Es überraschte mich beinahe nicht mehr, dass ich darauf keinerlei Reaktion erntete. Die Idiotin riss ihren Ärmel aus meiner Hand, sah mich entgeistert an und führte mit ihrer flachen Hand mehrere kreisförmige Bewegungen zwischen ihrem und meinem Kopf aus, eine deutlich missbilligende Geste. Es war nicht mehr zu bestreiten, irgendetwas war hier völlig außer Kontrolle geraten. Ich wurde nicht mehr wie ein Heerführer behandelt, wie ein Reichsführer. Die Fußballbuben, der ältere Herr, der Radfahrer, die Kinderwagenfrau – es konnte kein Zufall sein. Mein nächster Impuls war, die Sicherheitsorgane zu benachrichtigen, um die Ordnung wiederherstellen zu lassen. Doch ich zügelte mich. Ich wusste nicht genug über meine Situation. Ich brauchte mehr Informationen.

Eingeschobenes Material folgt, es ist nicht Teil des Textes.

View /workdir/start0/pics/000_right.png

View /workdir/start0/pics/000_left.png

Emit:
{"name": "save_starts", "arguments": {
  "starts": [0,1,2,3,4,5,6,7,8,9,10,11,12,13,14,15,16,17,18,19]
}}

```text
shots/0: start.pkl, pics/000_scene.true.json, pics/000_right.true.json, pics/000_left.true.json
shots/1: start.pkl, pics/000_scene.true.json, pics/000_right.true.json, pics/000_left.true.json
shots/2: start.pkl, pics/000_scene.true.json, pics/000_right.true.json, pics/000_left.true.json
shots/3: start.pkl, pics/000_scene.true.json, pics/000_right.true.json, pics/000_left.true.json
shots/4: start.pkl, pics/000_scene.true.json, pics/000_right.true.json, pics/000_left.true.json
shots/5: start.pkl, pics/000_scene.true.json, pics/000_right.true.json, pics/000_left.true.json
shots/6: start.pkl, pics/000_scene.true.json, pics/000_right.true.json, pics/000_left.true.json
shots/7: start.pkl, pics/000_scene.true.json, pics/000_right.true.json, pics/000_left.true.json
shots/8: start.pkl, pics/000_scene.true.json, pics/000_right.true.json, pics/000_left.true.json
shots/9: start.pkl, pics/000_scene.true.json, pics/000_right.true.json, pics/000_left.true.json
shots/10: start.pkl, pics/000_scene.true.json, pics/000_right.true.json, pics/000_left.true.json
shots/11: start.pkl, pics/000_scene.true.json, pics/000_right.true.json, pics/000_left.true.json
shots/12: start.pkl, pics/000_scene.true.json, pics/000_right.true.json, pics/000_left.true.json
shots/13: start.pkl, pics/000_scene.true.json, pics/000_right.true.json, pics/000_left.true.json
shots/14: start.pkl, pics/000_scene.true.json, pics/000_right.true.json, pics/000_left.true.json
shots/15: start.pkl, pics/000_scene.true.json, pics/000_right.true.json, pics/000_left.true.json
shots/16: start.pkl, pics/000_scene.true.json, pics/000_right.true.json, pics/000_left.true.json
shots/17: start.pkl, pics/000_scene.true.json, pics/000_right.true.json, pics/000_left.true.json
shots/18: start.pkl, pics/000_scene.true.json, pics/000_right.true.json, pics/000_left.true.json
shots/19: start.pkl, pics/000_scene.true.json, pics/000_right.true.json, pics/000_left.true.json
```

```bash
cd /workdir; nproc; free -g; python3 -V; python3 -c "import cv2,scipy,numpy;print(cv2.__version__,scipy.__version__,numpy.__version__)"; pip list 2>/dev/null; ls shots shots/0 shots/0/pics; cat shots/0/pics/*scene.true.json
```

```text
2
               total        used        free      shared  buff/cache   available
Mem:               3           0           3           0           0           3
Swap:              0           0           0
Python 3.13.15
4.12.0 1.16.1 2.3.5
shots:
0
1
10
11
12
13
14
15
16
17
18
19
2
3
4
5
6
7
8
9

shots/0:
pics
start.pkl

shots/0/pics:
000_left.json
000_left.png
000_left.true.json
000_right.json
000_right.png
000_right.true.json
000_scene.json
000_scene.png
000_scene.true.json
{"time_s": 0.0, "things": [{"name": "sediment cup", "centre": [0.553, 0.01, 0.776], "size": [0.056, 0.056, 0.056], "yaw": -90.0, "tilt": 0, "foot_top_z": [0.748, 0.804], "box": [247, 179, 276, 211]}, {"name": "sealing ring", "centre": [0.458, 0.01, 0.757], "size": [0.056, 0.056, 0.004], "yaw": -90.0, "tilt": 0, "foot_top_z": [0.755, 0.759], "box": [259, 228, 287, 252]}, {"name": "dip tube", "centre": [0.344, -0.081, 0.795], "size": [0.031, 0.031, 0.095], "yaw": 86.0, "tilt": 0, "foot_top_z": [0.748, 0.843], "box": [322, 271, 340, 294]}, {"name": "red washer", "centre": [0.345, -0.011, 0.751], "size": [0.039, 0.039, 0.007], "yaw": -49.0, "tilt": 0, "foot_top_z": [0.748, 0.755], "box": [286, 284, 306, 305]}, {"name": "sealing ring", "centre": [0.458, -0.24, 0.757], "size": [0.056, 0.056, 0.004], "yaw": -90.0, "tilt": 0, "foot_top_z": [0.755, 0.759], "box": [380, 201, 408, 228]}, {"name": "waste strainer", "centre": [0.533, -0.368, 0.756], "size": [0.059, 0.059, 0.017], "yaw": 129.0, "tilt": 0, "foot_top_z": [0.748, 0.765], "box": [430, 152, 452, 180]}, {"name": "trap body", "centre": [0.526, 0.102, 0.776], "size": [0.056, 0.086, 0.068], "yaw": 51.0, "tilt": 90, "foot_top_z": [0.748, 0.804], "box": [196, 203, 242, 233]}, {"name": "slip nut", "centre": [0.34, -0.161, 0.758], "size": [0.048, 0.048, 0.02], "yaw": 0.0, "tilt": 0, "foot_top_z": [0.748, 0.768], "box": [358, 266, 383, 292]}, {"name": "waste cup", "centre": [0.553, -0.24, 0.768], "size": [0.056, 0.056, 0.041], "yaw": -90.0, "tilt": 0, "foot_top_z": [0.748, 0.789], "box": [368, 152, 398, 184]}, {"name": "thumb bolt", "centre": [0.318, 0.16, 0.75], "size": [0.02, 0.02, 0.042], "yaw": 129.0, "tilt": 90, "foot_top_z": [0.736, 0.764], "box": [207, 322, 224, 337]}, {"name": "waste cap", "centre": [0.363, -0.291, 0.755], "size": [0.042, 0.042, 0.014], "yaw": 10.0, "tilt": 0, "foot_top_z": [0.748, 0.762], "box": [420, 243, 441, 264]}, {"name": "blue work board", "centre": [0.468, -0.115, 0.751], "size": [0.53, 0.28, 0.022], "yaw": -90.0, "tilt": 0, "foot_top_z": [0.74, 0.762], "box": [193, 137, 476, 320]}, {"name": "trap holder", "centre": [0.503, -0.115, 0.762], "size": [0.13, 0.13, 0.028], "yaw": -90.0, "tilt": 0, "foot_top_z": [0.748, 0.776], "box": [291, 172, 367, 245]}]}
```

Eiskalt rekapitulierte mein jetzt wieder methodisch arbeitender Verstand die Sachlage. Ich war in Deutschland, ich war in Berlin, auch wenn es mir völlig unvertraut vorkam. Dieses Deutschland war anders, aber in einigen Dingen ähnelte es dem mir vertrauten Reich: Es gab noch Radfahrer, es gab Automobile, es gab also vermutlich auch Zeitungen. Ich sah mich um. In der Tat lag unter meiner Bank etwas, was einer Zeitung ähnelte, allerdings ein wenig zu aufwendig gedruckt. Das Blatt war farbig, mir vollkommen unvertraut, es hieß »Media Markt«, ich konnte mich beim besten Willen nicht erinnern, etwas Derartiges genehmigt zu haben, und ich hätte es auch nie genehmigt. Die Informationen darin waren völlig unverständlich, Groll stieg in mir hoch, wie man in Zeiten der Papierknappheit mit so einem hirnlosen Dreck wertvolle Ressourcen des Volkseigentums unwiederbringlich verschleudern konnte. Funk konnte sich auf eine Standpauke gefasst machen, wenn ich wieder hinter meinem Schreibtisch saß. Aber jetzt brauchte ich zuverlässige Nachrichten, einen »Völkischen Beobachter«, einen »Stürmer«, ich wäre wohl sogar fürs Erste mit einem »Panzerbär« zufrieden gewesen. Tatsächlich befand sich unweit ein Kiosk, und sogar auf diese beträchtliche Entfernung hin war zu erkennen, dass er ein erstaunliches Angebot zu haben schien. Man hätte meinen können, wir säßen im tiefsten, faulsten Frieden! Ich erhob mich ungeduldig. Schon zu viel Zeit hatte ich verloren, es galt, rasch geordnete Verhältnisse wiederherzustellen. Die Truppe brauchte Befehle, womöglich wurde ich andernorts schon vermisst. Ich ging zügig auf den Kiosk zu.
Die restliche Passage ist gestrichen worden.